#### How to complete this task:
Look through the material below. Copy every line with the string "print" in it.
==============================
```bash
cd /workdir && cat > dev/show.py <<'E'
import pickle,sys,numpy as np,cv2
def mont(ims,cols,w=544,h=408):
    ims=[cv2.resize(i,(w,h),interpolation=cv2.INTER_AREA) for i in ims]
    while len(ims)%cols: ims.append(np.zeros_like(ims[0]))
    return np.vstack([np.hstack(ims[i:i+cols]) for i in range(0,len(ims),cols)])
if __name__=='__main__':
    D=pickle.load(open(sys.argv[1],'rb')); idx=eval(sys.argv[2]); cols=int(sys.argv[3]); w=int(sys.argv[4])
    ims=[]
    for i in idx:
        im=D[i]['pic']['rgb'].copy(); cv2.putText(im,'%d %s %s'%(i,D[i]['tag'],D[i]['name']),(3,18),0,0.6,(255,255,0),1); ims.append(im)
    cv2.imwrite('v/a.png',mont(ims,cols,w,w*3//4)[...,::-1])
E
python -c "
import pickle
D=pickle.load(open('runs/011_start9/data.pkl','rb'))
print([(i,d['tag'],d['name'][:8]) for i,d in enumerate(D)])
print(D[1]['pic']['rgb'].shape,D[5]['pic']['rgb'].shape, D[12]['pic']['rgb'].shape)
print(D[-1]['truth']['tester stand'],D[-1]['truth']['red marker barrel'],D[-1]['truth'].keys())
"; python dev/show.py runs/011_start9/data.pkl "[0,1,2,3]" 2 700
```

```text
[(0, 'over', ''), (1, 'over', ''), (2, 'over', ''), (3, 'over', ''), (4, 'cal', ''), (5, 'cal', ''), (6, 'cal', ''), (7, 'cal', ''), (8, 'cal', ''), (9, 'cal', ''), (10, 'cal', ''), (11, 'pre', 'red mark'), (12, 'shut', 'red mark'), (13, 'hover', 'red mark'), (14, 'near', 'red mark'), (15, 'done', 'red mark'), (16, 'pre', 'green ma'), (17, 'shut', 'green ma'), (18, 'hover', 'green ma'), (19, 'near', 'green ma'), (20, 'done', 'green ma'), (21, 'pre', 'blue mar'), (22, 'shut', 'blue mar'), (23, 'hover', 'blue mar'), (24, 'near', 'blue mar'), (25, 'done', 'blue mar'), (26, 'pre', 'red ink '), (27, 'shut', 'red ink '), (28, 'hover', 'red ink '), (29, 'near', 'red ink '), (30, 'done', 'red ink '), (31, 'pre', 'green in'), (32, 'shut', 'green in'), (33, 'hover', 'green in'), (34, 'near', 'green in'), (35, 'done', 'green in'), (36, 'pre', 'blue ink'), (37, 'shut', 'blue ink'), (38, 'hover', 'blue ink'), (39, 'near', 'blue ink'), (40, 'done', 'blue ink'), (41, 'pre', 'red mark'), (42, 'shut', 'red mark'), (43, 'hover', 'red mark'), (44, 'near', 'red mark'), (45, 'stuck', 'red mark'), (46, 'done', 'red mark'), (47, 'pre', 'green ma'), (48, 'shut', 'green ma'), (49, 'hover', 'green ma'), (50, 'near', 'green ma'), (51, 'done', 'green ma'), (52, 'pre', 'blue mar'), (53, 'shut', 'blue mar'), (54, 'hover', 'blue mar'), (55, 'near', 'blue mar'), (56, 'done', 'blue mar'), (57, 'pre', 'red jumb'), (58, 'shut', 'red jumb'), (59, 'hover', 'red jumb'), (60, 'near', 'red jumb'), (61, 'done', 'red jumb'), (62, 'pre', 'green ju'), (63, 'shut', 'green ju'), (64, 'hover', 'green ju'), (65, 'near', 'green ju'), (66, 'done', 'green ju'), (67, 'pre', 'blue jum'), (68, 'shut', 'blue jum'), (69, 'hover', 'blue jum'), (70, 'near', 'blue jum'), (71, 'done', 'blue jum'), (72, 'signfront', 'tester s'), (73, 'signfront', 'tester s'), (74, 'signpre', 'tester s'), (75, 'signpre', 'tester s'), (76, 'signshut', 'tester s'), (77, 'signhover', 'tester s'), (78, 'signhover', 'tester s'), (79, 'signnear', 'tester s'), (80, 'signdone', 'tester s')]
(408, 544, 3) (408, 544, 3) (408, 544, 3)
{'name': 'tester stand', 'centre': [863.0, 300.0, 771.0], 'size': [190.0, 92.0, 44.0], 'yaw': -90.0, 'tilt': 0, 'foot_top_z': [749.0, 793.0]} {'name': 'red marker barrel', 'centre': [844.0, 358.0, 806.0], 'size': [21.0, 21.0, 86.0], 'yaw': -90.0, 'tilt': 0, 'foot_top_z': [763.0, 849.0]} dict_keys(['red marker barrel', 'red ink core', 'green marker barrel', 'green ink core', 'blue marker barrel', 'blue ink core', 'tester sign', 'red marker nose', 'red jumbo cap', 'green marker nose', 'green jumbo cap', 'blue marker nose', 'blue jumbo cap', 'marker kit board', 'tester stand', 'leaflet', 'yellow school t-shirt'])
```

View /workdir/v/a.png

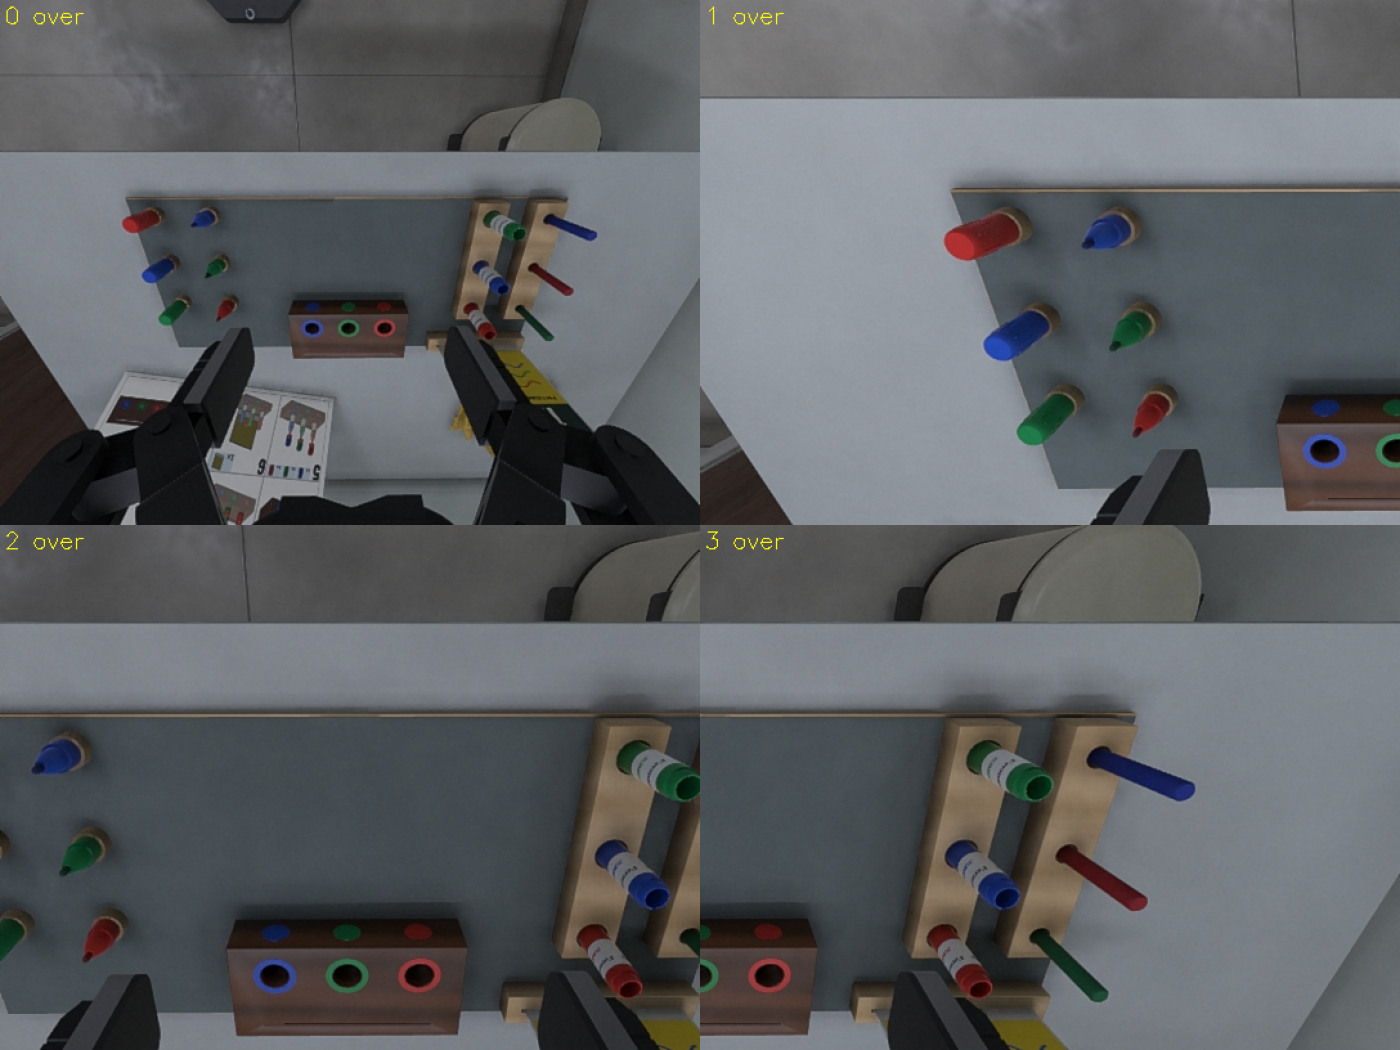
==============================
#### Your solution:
print([(i,d['tag'],d['name'][:8]) for i,d in enumerate(D)])
print(D[1]['pic']['rgb'].shape,D[5]['pic']['rgb'].shape, D[12]['pic']['rgb'].shape)
print(D[-1]['truth']['tester stand'],D[-1]['truth']['red marker barrel'],D[-1]['truth'].keys())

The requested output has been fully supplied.